Since you have the gift of the gap, I’m sure you obtained the sales position. However, you should listen and take in the information at this step. Prospects will tell you a lot, including how to market their business. The people in sales and marketing are always beneficial.

Make sure the solution corresponds to the issue.

This phase is currently a rinse-and-repeat. It would be best if you learned as much as you can about their company and, more significantly, about their issue. You must eventually find a solution to this puzzle. Yet, you must make sure that their problem is acknowledged and identified. The potential customer must recognize this issue. Once he has completed that or created a list of a few difficulties, you may begin applying your solution to address each one individually. If I can show you how to address this problem, will you consider our solution? It should be the line of dialogue. The idea is to get him to agree to investigate your solution further and give you a chance to show that it solves his problem. This process might involve several meetings.

Get it in writing as well. Record all decisions made during the meeting or chat in the minutes you create after the initial encounter, particularly when the prospect acknowledged his issue and agreed to investigate your solution in more detail. This might also need a few meetings and phone calls, depending on how complicated the situation is. I’ve had prospects where it took months to figure out the issue and ensure the proposed remedy would work.

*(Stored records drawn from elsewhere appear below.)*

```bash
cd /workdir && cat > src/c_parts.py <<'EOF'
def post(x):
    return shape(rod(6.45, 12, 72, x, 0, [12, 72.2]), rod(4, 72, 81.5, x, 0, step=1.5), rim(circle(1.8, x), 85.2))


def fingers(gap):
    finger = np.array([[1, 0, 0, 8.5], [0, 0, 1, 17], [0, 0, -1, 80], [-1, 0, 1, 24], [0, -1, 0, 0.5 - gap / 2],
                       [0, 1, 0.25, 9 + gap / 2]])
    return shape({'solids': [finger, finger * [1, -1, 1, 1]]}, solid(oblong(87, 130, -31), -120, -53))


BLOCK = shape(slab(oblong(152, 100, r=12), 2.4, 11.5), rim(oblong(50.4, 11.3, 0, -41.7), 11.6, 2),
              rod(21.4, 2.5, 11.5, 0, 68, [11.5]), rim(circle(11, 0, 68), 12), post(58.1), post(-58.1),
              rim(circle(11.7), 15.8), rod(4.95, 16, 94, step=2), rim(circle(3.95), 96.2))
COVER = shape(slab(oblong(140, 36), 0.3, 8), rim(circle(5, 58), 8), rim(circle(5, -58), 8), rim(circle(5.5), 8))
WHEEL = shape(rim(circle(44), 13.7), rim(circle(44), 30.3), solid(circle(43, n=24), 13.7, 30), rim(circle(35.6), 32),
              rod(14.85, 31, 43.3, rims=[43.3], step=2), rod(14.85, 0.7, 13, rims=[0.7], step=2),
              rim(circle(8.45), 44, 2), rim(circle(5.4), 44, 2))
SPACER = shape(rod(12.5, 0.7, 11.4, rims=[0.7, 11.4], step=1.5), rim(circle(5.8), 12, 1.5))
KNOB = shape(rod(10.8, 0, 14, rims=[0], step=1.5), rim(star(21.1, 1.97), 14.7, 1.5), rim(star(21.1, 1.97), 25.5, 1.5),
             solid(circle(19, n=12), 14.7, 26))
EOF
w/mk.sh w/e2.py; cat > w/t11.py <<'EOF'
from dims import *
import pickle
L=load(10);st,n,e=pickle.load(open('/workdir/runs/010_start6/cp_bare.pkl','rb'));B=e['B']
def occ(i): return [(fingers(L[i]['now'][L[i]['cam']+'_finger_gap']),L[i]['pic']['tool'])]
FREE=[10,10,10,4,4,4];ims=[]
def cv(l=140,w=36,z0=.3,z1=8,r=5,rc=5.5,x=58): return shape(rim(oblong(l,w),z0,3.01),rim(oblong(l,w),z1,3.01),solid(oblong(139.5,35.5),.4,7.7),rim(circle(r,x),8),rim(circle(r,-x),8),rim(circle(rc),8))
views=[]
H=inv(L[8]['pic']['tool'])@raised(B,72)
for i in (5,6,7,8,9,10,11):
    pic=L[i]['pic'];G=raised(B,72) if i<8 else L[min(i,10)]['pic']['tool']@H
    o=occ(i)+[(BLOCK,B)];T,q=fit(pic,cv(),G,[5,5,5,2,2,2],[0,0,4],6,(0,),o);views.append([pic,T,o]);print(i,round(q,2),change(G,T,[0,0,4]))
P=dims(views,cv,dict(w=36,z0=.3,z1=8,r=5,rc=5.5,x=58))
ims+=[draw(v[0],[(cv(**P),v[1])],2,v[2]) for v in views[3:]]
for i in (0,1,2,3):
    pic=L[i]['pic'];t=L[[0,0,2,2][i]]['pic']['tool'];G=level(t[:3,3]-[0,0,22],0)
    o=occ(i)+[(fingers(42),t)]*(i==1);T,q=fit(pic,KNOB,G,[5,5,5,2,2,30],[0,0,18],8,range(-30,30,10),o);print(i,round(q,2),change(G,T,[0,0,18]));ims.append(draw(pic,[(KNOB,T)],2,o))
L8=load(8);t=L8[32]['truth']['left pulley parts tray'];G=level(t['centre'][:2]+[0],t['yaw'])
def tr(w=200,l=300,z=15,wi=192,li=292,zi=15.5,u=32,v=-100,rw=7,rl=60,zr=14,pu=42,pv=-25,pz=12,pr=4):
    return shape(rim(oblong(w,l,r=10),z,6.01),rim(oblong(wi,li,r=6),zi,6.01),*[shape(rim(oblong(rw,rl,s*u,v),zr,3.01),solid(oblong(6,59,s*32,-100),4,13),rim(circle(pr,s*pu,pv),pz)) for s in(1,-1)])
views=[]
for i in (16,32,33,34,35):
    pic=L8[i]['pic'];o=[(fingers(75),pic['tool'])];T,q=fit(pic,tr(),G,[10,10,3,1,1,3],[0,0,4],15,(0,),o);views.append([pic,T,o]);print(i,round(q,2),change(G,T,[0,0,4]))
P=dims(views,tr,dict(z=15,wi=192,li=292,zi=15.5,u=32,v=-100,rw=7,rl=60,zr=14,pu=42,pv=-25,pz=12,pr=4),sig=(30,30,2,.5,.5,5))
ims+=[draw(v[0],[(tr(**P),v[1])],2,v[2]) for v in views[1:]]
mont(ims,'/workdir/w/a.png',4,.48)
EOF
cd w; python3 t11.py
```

You now return to your team and include them in providing evidence that your solution can address the prospect’s issue. Creating a schedule similar to an evaluation period is a brilliant idea here. Work up this schedule with the potential client; it will go into effect if you approve.

Well, so here we are:

The issue has been located
The issue’s resolution has been discovered.
Now he wants to know how much it costs. This stage is usually a little challenging, but I’ve discovered a fantastic approach to avoid the awkward “give and pray” trap I used to fall into. Yet, you need one more thing from them before offering them the figures: access to the decision-makers.

How to reach decision-makers

They won’t receive the price unless you get to personally give it to the person or group that makes the final judgment. To maintain control over the sales process, this is essential. Remember that you lose control of the process when you give them the numbers. How do you contact the people who make the decisions? Once more, you inquire, “Are you the one who makes the decision?” If the answer is no, asking whether you could personally present the offer is appropriate since you are the most qualified.

When you reach the decision-makers, check if they recognize and acknowledge the issue. If they don’t, your solution won’t help them, resulting in no sales.

How to present a proposition they cannot refuse

I always utilize the technique I learned from the book Solution Selling when creating the offer: sit down with your prospect in a pre-proposal meeting and come up with the proposal together. Display the figures and the terms of your offer to him. Inform him you are reviewing the request and would like his input on a few issues. Afterward, you discuss a few things while showing him the offer’s draft. He will alter the offer frequently, practically permanently. He might remove something, lower the price, or do anything else. Here, it would be best if you were firm and did not back down on touchy subjects.

finalizing the sale

You now present the offer. It’s a deal that can’t be beaten. It is a solution to the business’s main issue and will increase its revenue. It would be fantastic if you could create a return on investment strategy, but it is not always possible in practice. You now meet with the decision-makers and deliver your argument and the offer they assisted in developing. If they participated in its creation, they probably would accept it.

Now that you have that signature, please give it to legal so they can draft the contract.

This is essentially how I close every sale. If you do these actions, I’m confident your no-sale job will become a successful streak where you close every month, earning you the sales commission. I also advise you to read more about this topic on Entrepreneur.com if interested.

Sales manager for fourteen years, Aegir Saevarsson.